Are Attorneys’ Bills Privileged Once Litigation Ends – California Supreme Court Says No in ACLU Litigation?
The California Supreme Court recently held, in Los Angeles Board of Supervisors v. Superior Court (2016) that attorneys’ invoices may not be protected by the attorney-client privilege after litigation ends. The issue arose out of a lawsuit brought by the ACLU to obtain billing records by law firms representing the City of Los Angeles to defend litigation brought by jail inmates. The ACLU’s position was that these law firms engaged in “scorched earth” tactics.
The Court affirmed some limitations on production of these bills. The Court conceded that information could be protected if it tells the client “of the nature or amount of work occurring in connection with a pending legal event” or even an uptick in amounts spent “could reveal an impending filing or outsized concern about a recent event.” However, such information may not be protected if the litigation has terminated. At that point, the disclosure of the cumulative amount spent “may communicate little or nothing about the substance of the legal consultation.”

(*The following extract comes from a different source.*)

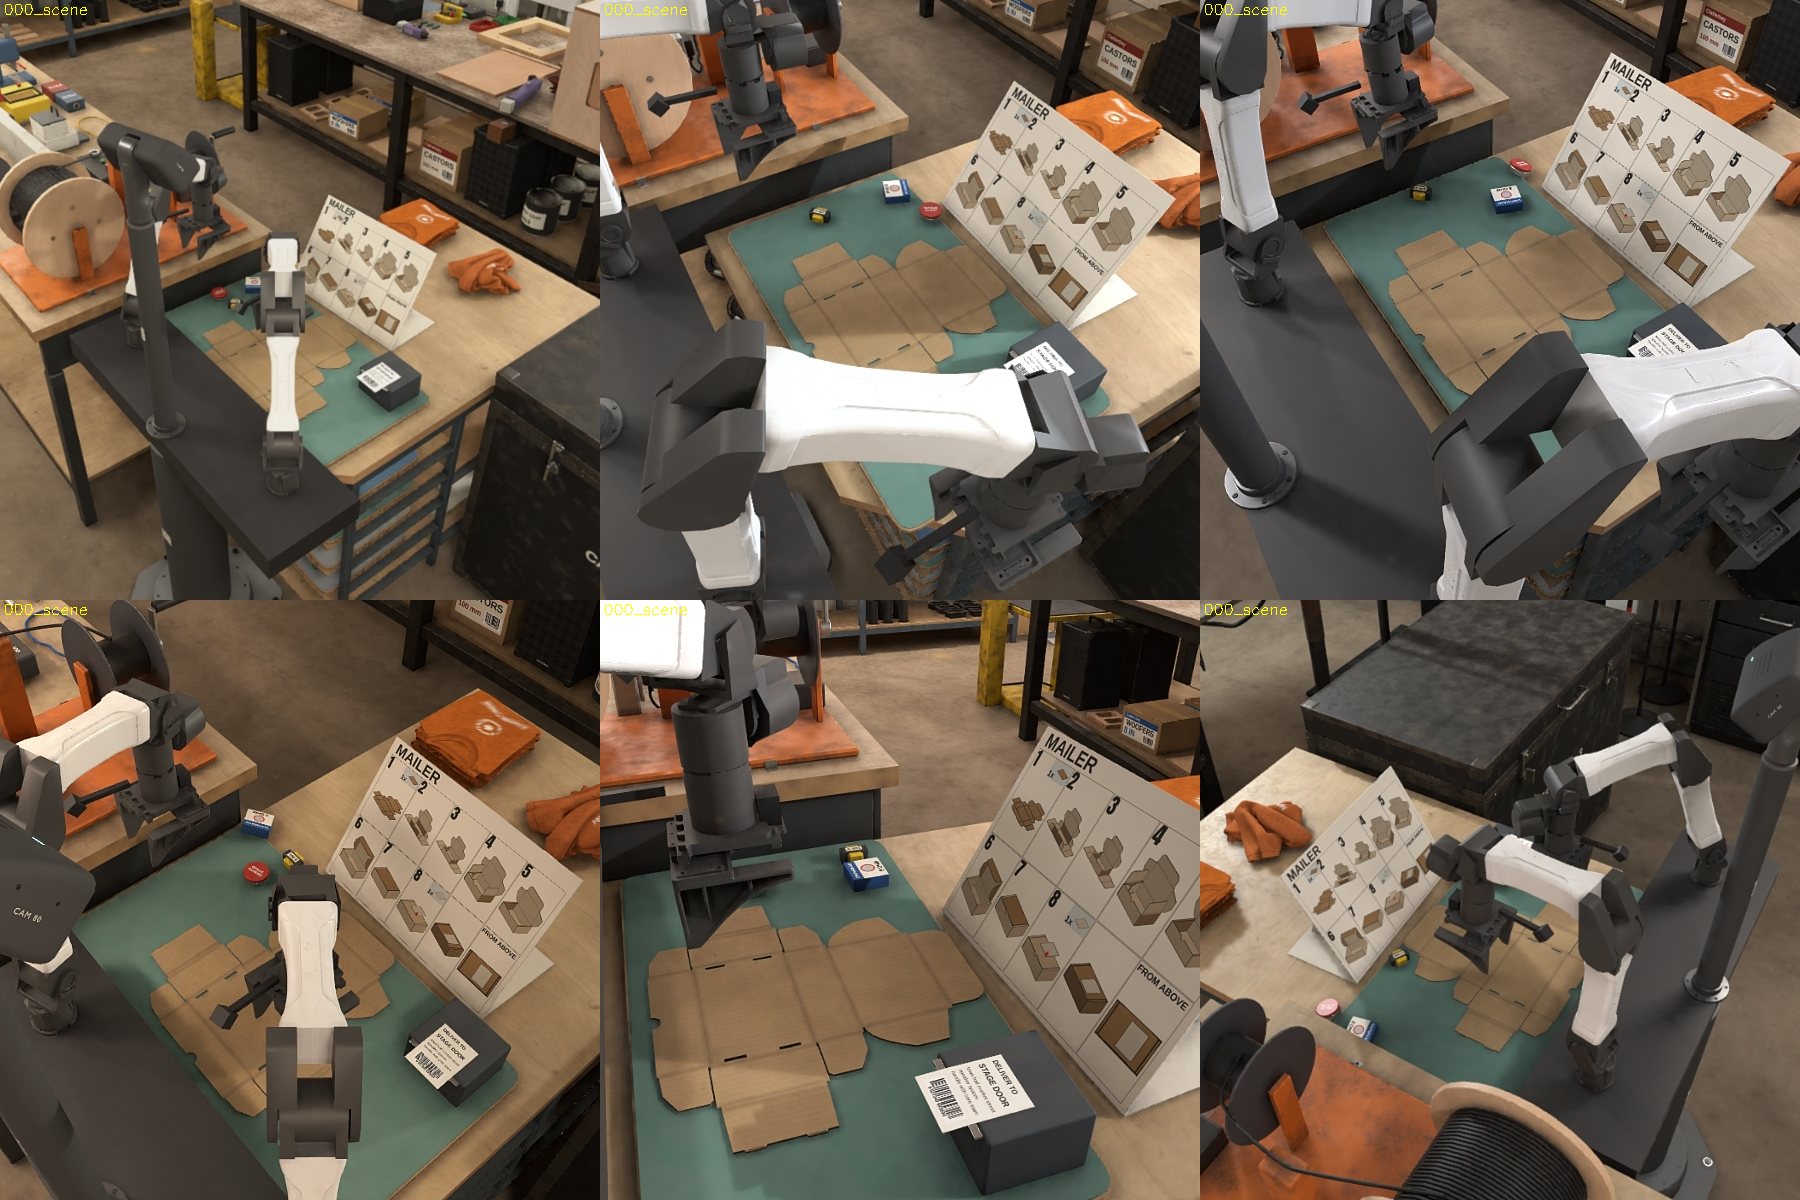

The Court’s core message was that “invoices for legal services are generally not communicated for purposes of legal consultation.” Or stated again, “while a client’s fees have some ancillary relationship to legal consultation, an invoice listing amounts of fees is not communicated for purposes of legal consultation.” Or again: “billing invoices are generally not made for purpose of legal representation.” None of these statements have supporting citations to law or evidence. In other words, there may be an argument in the right case that, once the underlying litigation is terminated, the purpose of the billed amount may be discoverable.
The Court ultimately cited one lower court case, Concepcion v. Amscan Holdings, 223 Cal.App.4th 1309, 1326-1327 (2014), for the proposition that “California courts have generally presumed that invoices for legal services are not categorically privileged.” But there the issue was a motion by class counsel to obtain a fee award from the court. In such cases, the courts have relied on the rule, as did the Concepcion court, that a plaintiff impliedly waives attorney client privilege when the communication goes to the heart of its claim. See, e.g., Chicago Title Ins. Co. v. Superior Court, 174 Cal.App.3d 1142, 1149 (1985).
The Court also cited two Federal decisions as evidence that that “the disclosure of billing invoices is the norm in federal courts in California,” suggesting that fee information is not privileged. But in those cases, the court held that the fee statements were not subject to attorney work-product privilege, which has a narrower scope in Federal court than in state court. Additionally, the bills are subject to in camera review in Federal court, but not in California state court. Costco Wholesale Corp. v. Superior Court, 47 Cal.4th 725, 736-738 (2009).
There are three takeaways from this decision. The first is that this case signals a radical departure from the Court’s prior trend, as exemplified by the Costco case, of giving wide berth to attorney-client privilege, and retaining that privilege beyond the termination of the litigation. The second is that the academics on the Court may not appreciate the degree to which fee bills provide information to clients, especially insurance clients. The third is that this case has significance far beyond a Public Records Act dispute.